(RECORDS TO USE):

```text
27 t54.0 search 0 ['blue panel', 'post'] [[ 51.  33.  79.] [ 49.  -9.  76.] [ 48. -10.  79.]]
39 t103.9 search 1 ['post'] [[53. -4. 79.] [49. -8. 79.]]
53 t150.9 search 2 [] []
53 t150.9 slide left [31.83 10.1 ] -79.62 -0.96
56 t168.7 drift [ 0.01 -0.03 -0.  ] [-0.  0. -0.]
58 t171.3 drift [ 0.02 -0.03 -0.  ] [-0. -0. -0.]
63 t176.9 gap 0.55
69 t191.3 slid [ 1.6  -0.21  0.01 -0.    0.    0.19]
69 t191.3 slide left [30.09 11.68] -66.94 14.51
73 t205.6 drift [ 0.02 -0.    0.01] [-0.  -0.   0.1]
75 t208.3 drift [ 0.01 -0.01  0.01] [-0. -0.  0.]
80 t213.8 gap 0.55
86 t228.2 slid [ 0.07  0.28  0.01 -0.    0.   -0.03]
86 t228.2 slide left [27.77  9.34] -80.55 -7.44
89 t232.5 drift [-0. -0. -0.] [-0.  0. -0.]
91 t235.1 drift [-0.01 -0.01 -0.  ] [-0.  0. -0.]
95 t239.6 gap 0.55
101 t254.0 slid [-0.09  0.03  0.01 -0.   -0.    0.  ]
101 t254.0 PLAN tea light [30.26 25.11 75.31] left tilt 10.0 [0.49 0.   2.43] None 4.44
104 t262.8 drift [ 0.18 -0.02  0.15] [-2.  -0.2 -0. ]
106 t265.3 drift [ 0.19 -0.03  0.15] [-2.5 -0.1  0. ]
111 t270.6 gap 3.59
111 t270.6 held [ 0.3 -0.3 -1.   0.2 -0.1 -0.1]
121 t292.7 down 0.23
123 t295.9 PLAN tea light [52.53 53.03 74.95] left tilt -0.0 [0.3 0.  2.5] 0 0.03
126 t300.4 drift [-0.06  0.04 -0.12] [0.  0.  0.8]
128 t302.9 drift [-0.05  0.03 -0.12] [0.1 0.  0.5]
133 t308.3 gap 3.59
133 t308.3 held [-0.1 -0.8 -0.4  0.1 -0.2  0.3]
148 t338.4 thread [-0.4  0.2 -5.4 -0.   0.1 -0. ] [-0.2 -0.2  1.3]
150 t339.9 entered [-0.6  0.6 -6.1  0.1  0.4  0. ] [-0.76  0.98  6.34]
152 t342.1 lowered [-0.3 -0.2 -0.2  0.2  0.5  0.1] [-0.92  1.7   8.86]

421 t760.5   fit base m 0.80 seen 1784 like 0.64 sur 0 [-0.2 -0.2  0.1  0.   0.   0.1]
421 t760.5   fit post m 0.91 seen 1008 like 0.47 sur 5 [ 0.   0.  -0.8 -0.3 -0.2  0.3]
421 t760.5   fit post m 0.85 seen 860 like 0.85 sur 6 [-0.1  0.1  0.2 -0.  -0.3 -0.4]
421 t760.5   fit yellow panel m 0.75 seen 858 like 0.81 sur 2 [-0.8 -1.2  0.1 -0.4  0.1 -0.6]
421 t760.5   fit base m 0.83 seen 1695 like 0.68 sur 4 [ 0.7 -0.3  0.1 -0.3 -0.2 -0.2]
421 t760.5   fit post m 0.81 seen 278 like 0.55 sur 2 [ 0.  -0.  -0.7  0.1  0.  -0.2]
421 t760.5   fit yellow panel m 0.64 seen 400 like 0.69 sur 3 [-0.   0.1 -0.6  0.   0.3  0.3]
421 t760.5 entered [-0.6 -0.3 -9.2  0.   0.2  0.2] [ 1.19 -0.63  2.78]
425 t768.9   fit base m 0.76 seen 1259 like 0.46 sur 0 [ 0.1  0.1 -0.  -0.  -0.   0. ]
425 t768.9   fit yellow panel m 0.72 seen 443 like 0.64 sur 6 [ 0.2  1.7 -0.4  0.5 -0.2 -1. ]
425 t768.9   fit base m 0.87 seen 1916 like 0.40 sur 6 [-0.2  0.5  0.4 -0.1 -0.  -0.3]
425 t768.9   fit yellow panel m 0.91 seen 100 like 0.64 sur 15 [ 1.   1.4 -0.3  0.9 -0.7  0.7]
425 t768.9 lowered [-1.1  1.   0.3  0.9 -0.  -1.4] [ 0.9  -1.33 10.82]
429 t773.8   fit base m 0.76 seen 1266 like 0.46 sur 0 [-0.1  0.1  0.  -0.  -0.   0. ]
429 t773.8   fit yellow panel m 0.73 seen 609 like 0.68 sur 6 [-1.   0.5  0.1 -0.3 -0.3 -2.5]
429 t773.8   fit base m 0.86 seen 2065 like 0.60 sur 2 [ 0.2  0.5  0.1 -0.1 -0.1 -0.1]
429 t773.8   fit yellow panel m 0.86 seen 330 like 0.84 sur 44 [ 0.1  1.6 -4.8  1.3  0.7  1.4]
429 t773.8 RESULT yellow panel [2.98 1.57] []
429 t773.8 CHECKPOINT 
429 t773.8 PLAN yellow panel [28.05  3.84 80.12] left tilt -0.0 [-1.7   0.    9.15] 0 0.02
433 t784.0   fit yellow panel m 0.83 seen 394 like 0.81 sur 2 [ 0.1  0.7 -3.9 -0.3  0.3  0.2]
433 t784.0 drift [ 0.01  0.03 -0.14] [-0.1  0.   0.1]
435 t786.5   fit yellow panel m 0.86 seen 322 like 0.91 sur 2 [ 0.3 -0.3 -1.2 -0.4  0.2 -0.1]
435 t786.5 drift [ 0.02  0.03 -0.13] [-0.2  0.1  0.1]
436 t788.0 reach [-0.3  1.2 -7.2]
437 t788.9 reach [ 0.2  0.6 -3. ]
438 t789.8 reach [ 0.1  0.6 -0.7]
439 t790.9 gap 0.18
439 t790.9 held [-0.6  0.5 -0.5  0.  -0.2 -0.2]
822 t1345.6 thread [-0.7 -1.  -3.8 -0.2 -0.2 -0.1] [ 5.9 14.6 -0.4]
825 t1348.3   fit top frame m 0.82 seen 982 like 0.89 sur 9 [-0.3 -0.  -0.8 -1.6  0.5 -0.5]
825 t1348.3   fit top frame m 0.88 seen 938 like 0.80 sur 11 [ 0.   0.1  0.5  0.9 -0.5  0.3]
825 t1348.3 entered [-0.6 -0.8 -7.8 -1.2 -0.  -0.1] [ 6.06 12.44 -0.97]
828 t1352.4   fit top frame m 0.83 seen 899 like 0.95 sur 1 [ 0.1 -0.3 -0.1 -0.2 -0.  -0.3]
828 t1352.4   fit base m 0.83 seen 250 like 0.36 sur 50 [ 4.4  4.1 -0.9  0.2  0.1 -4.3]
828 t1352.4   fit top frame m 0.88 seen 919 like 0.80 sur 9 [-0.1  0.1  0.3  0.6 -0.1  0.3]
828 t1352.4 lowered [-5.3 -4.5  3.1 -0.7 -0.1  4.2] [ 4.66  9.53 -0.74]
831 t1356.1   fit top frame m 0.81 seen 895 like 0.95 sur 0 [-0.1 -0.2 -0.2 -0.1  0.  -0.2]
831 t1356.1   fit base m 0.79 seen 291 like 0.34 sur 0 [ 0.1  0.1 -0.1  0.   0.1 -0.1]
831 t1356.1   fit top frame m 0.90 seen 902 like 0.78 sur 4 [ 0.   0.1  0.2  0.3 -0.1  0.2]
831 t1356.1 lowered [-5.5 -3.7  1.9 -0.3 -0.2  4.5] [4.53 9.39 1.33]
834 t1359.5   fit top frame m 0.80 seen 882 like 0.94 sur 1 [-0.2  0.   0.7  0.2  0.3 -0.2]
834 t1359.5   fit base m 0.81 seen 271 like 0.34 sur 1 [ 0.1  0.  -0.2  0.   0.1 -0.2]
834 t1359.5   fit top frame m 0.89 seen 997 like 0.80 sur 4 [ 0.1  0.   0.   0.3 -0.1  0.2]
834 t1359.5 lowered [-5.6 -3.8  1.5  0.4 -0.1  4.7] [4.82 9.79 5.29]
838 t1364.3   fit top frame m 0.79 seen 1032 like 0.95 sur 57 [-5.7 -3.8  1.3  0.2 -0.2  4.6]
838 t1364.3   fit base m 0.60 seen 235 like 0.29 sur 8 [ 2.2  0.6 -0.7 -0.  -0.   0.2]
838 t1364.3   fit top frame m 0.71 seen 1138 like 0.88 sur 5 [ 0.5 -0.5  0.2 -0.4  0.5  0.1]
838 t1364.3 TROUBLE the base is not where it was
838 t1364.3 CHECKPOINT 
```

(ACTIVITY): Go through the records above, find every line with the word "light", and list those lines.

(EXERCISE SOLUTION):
101 t254.0 PLAN tea light [30.26 25.11 75.31] left tilt 10.0 [0.49 0.   2.43] None 4.44
123 t295.9 PLAN tea light [52.53 53.03 74.95] left tilt -0.0 [0.3 0.  2.5] 0 0.03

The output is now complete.